Pipe Dream is celebrating its 60th year as Binghamton University’s independent student newspaper. It started as the Colonial News in fall 1946, and has been going strong twice a week ever since. So we’re taking a look back into the paper’s archives, at the people and events that have made the news over BU’s past 60 years.

Friday, Oct. 23, 1953:

‘National Frats Ousted By State’

The extensive, but “standard” discrimination by fraternities and sororities, that included “super-secret meetings” and “long, involved initiations and black balling,” and which had usually been displayed by sororities and fraternities in the past, came to a stop through the resolution passed by the State University Board of Trustees.

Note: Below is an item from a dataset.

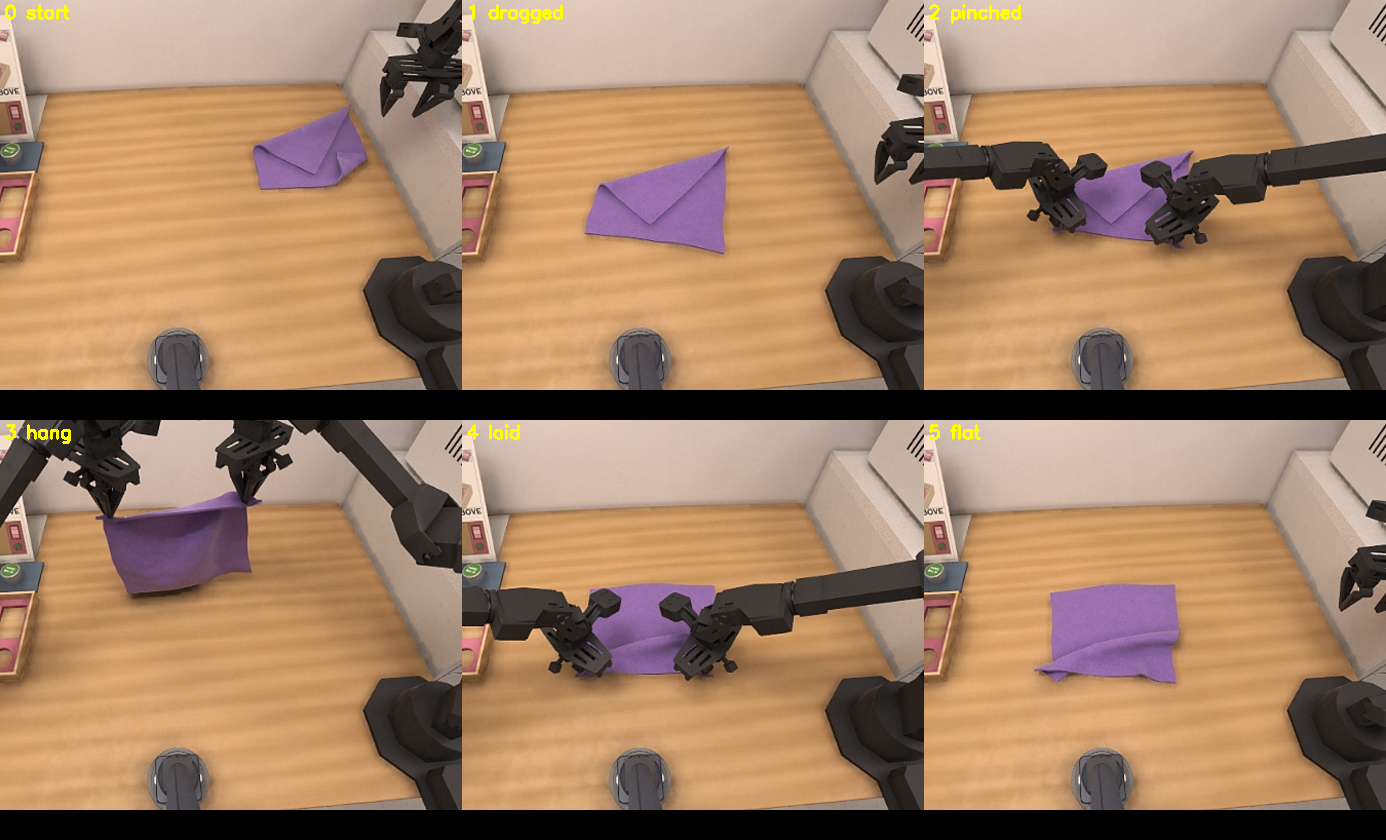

The resolution stated that all greek letter organizations had to be dissolved by 1958. The Harpur College administration displayed its support of this resolution by providing all college social clubs with the warning that if they were to be found participating in any “racial, religious or social discrimination” then they would be subject to disciplinary action “by either the student government or the administration.”

The statewide resolution hit home when a school’s social organization, The Gavel Club, passed their own resolution, saying that the school organization would not be able to hold “any rushing of prospective members until after midterms.” Nevertheless, it was clear that there were still three uncharted social groups which were operating without the college’s consent.

The excuse that was given by these organizations was simply that they did not know the “college rules and procedures.” Of these three groups, the only one that applied for a charter, ITK (I Tappa Keg), was “rejected on the grounds that their constitution violated some technicalities.”

After their rejection, they altered their constitution and then began to be considered for a new charter. Although this organization had quite a suggestive name, it had a very different central purpose. At the time the article was written, the focus of the group was to promote “a spirit of unity among all Harpur Social Clubs.”